MALANG, Zona Malang – Satuan Lalu Lintas (Satlantas) Polres Madiun bersama Dinas Perhubungan (Dishub) Kabupaten Madiun melakukan operasi penindakan terhadap truk Over Dimension Over Loading (ODOL) di Jalan Raya Madiun-Surabaya, tepatnya di kawasan Dumpil, pada Rabu (30/4) lalu.
Kegiatan ini dipimpin langsung oleh KBO Satlantas Polres Madiun, Iptu Nanang, dan melibatkan personel gabungan dari Satlantas dan Dishub. Penindakan menyasar truk-truk barang yang dimodifikasi melebihi dimensi standar atau mengangkut muatan berlebih yang dinilai dapat membahayakan keselamatan pengguna jalan lainnya.

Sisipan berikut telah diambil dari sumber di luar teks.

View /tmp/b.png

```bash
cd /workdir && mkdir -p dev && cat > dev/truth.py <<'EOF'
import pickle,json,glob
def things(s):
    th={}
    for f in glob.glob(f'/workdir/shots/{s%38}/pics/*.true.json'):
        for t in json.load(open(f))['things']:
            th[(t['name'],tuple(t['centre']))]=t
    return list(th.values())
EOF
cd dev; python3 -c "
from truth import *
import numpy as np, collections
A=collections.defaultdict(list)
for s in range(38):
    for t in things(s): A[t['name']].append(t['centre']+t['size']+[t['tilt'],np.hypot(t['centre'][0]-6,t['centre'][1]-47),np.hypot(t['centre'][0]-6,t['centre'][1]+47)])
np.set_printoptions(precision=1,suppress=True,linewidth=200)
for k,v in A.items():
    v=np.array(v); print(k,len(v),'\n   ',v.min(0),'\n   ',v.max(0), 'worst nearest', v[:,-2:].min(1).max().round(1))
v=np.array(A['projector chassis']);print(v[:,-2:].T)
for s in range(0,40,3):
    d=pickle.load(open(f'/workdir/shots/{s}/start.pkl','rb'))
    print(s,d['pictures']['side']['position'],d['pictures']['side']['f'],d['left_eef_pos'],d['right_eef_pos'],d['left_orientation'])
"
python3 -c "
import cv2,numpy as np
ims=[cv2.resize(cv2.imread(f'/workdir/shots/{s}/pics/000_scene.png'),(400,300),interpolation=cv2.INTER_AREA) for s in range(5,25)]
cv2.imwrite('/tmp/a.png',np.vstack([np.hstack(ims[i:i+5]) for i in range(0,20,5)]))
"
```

“Penindakan ini merupakan langkah preventif dan represif untuk menciptakan keamanan, keselamatan, ketertiban, dan kelancaran lalu lintas (Kamseltibcarlantas), serta mencegah kerusakan jalan dan kecelakaan akibat kendaraan bermuatan berlebih,” jelas Iptu Nanang.
Petugas gabungan memeriksa sejumlah truk barang yang dicurigai melakukan pelanggaran dimensi dan muatan. Truk yang terbukti melanggar langsung dikenai sanksi tilang serta diarahkan untuk mengurangi muatan sesuai ketentuan yang berlaku.
“Beberapa kendaraan diketahui melakukan pelanggaran seperti perubahan bodi kendaraan untuk menambah kapasitas angkut, dan kelebihan tonase. Terhadap pelanggar, kami berikan tindakan tegas berupa tilang dan edukasi agar tidak mengulangi kesalahan yang sama,” tambah Iptu Nanang.
Kapolres Madiun, AKBP Mohammad Zainur Rofik, menegaskan bahwa penindakan ODOL ini merupakan bagian dari komitmen Polres Madiun untuk menciptakan lalu lintas yang aman dan tertib.
“Ini bukan sekadar penegakan hukum, tapi bentuk nyata perlindungan terhadap keselamatan masyarakat. Truk ODOL sangat berpotensi merusak infrastruktur jalan dan mengancam keselamatan pengguna jalan lainnya,” tegas Kapolres.
AKBP Rofik juga menyatakan bahwa operasi semacam ini akan terus digelar secara berkala, sejalan dengan program pemerintah pusat menuju Indonesia bebas ODOL. Ia pun mengimbau kepada seluruh pengusaha angkutan barang agar lebih mengutamakan aspek keselamatan daripada sekadar mengejar keuntungan.
Menurut Kapolres, penindakan ODOL ini bukan hanya sekadar penegakan hukum, tetapi juga bentuk nyata perlindungan terhadap keselamatan masyarakat. Truk ODOL sangat berpotensi merusak infrastruktur jalan dan mengancam keselamatan pengguna jalan lainnya.
Operasi penindakan ODOL ini akan terus digelar secara berkala oleh Polres Madiun, sejalan dengan program pemerintah pusat menuju Indonesia bebas ODOL. Kapolres juga mengimbau kepada seluruh pengusaha angkutan barang agar lebih mengutamakan aspek keselamatan daripada sekadar mengejar keuntungan.
Selain itu, Iptu Nanang juga menegaskan bahwa penindakan ini merupakan langkah preventif dan represif untuk menciptakan keamanan, keselamatan, ketertiban, dan kelancaran lalu lintas (Kamseltibcarlantas), serta mencegah kerusakan jalan dan kecelakaan akibat kendaraan bermuatan berlebih.